I may write to my best friend who had seen my mother psychotic, who knew about my black eye, who knew the little I could say then about what was happening, which was not much, as it was all I had ever known so I thought nothing of it. My best friend made me feel loved and safe then. She treated me kindly and with courtesy. She cared that I was so tired and my knees hurt so much. She was the only person who did. She showed me there was something else out there to life, which might not have occurred to me otherwise as I was too sick. Her presence changed the course of my life.
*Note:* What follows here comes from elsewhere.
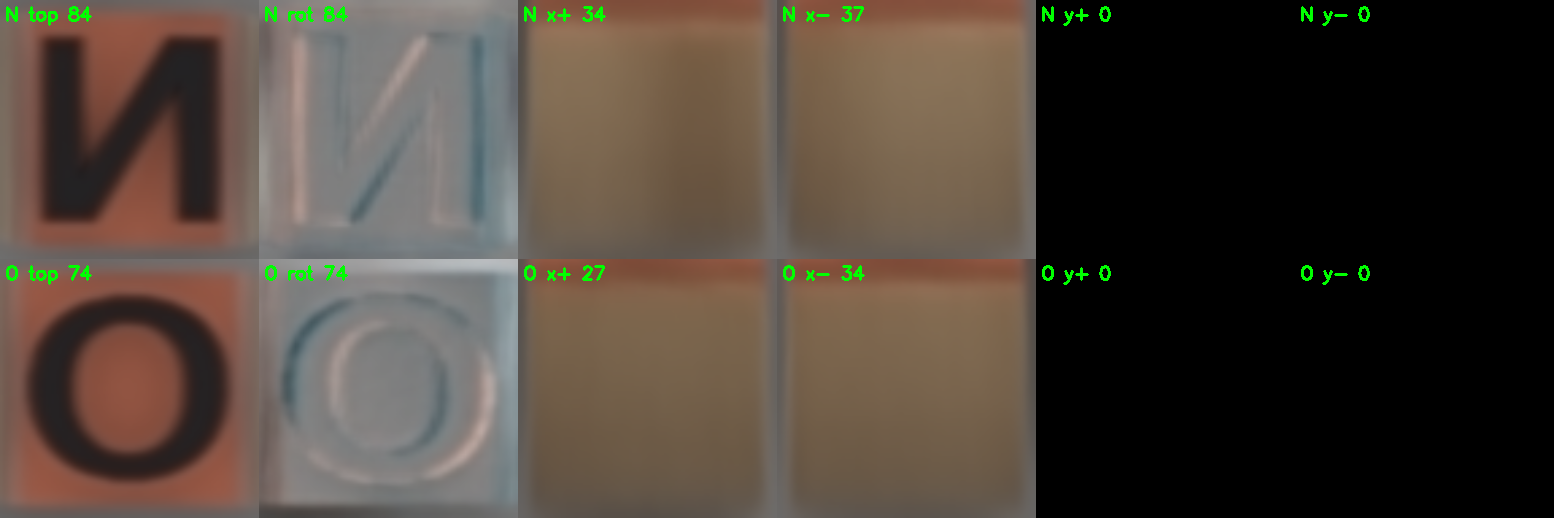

I may write to her just to say hello or say that I am having a moment.
I might work on my blog, sitting here, writing things that are too private.
I take 10 mg of propranolol to take if the nervous tension still won’t relent. Hit and miss on that one. After the hell of opiate withdrawal, I do not want benzos.
Why do I stay in Los Angeles?
I stay in Los Angeles because Dr. Plance is here.
Once, going to see him, I missed the freeway exit and ended up driving by a place from my childhood of repeated maternal violence. BTW, where is the discussion on maternal violence? I am hardly the only one with a borderline mother. Maybe no one knows but us, how violent they tend to be with their children in private.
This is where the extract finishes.